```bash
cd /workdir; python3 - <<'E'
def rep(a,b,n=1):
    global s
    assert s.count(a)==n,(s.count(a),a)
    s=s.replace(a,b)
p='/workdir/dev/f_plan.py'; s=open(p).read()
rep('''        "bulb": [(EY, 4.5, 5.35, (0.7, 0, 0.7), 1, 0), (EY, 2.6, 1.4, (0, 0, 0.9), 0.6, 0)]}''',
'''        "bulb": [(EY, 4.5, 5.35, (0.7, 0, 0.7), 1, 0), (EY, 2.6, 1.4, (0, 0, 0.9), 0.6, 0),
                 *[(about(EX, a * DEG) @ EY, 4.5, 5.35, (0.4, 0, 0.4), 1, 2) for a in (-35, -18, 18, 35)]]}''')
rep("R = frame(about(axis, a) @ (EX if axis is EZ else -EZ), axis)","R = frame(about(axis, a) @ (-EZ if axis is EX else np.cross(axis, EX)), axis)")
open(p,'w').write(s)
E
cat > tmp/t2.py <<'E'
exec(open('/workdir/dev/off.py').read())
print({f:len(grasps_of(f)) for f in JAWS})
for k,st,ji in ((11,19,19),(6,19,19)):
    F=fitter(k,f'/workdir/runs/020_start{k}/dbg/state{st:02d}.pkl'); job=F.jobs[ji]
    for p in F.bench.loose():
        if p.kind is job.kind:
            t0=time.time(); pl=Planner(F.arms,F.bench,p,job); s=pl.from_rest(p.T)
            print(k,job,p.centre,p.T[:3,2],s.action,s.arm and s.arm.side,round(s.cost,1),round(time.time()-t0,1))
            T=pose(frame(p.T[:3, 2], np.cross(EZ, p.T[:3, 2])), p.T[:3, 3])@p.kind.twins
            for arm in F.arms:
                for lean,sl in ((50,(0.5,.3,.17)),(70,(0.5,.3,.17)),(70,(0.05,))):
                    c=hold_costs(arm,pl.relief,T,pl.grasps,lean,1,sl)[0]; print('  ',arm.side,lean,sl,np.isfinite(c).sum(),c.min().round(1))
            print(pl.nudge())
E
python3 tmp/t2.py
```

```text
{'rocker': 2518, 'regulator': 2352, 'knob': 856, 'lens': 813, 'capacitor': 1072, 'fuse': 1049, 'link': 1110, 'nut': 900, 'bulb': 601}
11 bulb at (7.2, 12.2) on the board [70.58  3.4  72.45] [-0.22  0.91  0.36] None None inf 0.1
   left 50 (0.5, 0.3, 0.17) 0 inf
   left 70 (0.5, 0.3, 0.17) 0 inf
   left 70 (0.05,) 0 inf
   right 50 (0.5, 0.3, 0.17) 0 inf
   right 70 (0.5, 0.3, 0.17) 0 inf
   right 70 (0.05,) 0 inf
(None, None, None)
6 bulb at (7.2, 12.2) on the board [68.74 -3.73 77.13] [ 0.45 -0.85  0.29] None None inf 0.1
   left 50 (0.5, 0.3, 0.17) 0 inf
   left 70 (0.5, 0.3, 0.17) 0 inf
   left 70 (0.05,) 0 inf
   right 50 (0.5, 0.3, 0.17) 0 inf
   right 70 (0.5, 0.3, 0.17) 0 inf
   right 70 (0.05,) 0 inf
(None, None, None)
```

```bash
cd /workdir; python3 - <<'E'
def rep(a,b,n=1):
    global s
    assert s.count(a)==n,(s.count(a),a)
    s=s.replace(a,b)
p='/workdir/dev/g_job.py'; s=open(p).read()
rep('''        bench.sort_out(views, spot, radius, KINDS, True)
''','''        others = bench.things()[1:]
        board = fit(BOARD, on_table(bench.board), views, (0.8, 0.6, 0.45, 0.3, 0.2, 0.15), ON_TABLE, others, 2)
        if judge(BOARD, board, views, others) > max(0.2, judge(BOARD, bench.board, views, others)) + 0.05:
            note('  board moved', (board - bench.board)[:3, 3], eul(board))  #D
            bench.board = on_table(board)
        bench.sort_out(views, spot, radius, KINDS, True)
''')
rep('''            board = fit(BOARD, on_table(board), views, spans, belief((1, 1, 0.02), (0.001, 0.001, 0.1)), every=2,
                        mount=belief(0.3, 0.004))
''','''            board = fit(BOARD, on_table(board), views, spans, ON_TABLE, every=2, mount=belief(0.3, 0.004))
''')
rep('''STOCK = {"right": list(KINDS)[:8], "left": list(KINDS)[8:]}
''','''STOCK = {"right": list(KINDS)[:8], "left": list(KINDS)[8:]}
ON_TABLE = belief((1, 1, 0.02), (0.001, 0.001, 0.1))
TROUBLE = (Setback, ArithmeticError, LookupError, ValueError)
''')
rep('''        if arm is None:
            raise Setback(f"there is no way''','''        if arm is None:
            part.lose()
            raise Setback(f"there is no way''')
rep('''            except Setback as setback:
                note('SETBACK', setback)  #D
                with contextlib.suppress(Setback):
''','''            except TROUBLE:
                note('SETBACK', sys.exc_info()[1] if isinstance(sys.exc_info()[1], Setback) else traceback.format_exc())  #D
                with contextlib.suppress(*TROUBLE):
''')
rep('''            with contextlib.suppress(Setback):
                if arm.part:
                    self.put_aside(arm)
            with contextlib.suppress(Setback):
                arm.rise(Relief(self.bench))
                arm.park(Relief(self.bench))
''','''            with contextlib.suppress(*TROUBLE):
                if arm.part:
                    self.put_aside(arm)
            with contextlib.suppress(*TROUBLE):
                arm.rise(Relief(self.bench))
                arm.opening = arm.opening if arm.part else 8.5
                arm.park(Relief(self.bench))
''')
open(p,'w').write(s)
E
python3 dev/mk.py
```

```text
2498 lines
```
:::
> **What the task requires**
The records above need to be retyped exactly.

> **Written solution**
```bash
cd /workdir; python3 - <<'E'
def rep(a,b,n=1):
    global s
    assert s.count(a)==n,(s.count(a),a)
    s=s.replace(a,b)
p='/workdir/dev/f_plan.py'; s=open(p).read()
rep('''        "bulb": [(EY, 4.5, 5.35, (0.7, 0, 0.7), 1, 0), (EY, 2.6, 1.4, (0, 0, 0.9), 0.6, 0)]}''',
'''        "bulb": [(EY, 4.5, 5.35, (0.7, 0, 0.7), 1, 0), (EY, 2.6, 1.4, (0, 0, 0.9), 0.6, 0),
                 *[(about(EX, a * DEG) @ EY, 4.5, 5.35, (0.4, 0, 0.4), 1, 2) for a in (-35, -18, 18, 35)]]}''')
rep("R = frame(about(axis, a) @ (EX if axis is EZ else -EZ), axis)","R = frame(about(axis, a) @ (-EZ if axis is EX else np.cross(axis, EX)), axis)")
open(p,'w').write(s)
E
cat > tmp/t2.py <<'E'
exec(open('/workdir/dev/off.py').read())
print({f:len(grasps_of(f)) for f in JAWS})
for k,st,ji in ((11,19,19),(6,19,19)):
    F=fitter(k,f'/workdir/runs/020_start{k}/dbg/state{st:02d}.pkl'); job=F.jobs[ji]
    for p in F.bench.loose():
        if p.kind is job.kind:
            t0=time.time(); pl=Planner(F.arms,F.bench,p,job); s=pl.from_rest(p.T)
            print(k,job,p.centre,p.T[:3,2],s.action,s.arm and s.arm.side,round(s.cost,1),round(time.time()-t0,1))
            T=pose(frame(p.T[:3, 2], np.cross(EZ, p.T[:3, 2])), p.T[:3, 3])@p.kind.twins
            for arm in F.arms:
                for lean,sl in ((50,(0.5,.3,.17)),(70,(0.5,.3,.17)),(70,(0.05,))):
                    c=hold_costs(arm,pl.relief,T,pl.grasps,lean,1,sl)[0]; print('  ',arm.side,lean,sl,np.isfinite(c).sum(),c.min().round(1))
            print(pl.nudge())
E
python3 tmp/t2.py
```

```text
{'rocker': 2518, 'regulator': 2352, 'knob': 856, 'lens': 813, 'capacitor': 1072, 'fuse': 1049, 'link': 1110, 'nut': 900, 'bulb': 601}
11 bulb at (7.2, 12.2) on the board [70.58  3.4  72.45] [-0.22  0.91  0.36] None None inf 0.1
   left 50 (0.5, 0.3, 0.17) 0 inf
   left 70 (0.5, 0.3, 0.17) 0 inf
   left 70 (0.05,) 0 inf
   right 50 (0.5, 0.3, 0.17) 0 inf
   right 70 (0.5, 0.3, 0.17) 0 inf
   right 70 (0.05,) 0 inf
(None, None, None)
6 bulb at (7.2, 12.2) on the board [68.74 -3.73 77.13] [ 0.45 -0.85  0.29] None None inf 0.1
   left 50 (0.5, 0.3, 0.17) 0 inf
   left 70 (0.5, 0.3, 0.17) 0 inf
   left 70 (0.05,) 0 inf
   right 50 (0.5, 0.3, 0.17) 0 inf
   right 70 (0.5, 0.3, 0.17) 0 inf
   right 70 (0.05,) 0 inf
(None, None, None)
```

```bash
cd /workdir; python3 - <<'E'
def rep(a,b,n=1):
    global s
    assert s.count(a)==n,(s.count(a),a)
    s=s.replace(a,b)
p='/workdir/dev/g_job.py'; s=open(p).read()
rep('''        bench.sort_out(views, spot, radius, KINDS, True)
''','''        others = bench.things()[1:]
        board = fit(BOARD, on_table(bench.board), views, (0.8, 0.6, 0.45, 0.3, 0.2, 0.15), ON_TABLE, others, 2)
        if judge(BOARD, board, views, others) > max(0.2, judge(BOARD, bench.board, views, others)) + 0.05:
            note('  board moved', (board - bench.board)[:3, 3], eul(board))  #D
            bench.board = on_table(board)
        bench.sort_out(views, spot, radius, KINDS, True)
''')
rep('''            board = fit(BOARD, on_table(board), views, spans, belief((1, 1, 0.02), (0.001, 0.001, 0.1)), every=2,
                        mount=belief(0.3, 0.004))
''','''            board = fit(BOARD, on_table(board), views, spans, ON_TABLE, every=2, mount=belief(0.3, 0.004))
''')
rep('''STOCK = {"right": list(KINDS)[:8], "left": list(KINDS)[8:]}
''','''STOCK = {"right": list(KINDS)[:8], "left": list(KINDS)[8:]}
ON_TABLE = belief((1, 1, 0.02), (0.001, 0.001, 0.1))
TROUBLE = (Setback, ArithmeticError, LookupError, ValueError)
''')
rep('''        if arm is None:
            raise Setback(f"there is no way''','''        if arm is None:
            part.lose()
            raise Setback(f"there is no way''')
rep('''            except Setback as setback:
                note('SETBACK', setback)  #D
                with contextlib.suppress(Setback):
''','''            except TROUBLE:
                note('SETBACK', sys.exc_info()[1] if isinstance(sys.exc_info()[1], Setback) else traceback.format_exc())  #D
                with contextlib.suppress(*TROUBLE):
''')
rep('''            with contextlib.suppress(Setback):
                if arm.part:
                    self.put_aside(arm)
            with contextlib.suppress(Setback):
                arm.rise(Relief(self.bench))
                arm.park(Relief(self.bench))
''','''            with contextlib.suppress(*TROUBLE):
                if arm.part:
                    self.put_aside(arm)
            with contextlib.suppress(*TROUBLE):
                arm.rise(Relief(self.bench))
                arm.opening = arm.opening if arm.part else 8.5
                arm.park(Relief(self.bench))
''')
open(p,'w').write(s)
E
python3 dev/mk.py
```

```text
2498 lines
```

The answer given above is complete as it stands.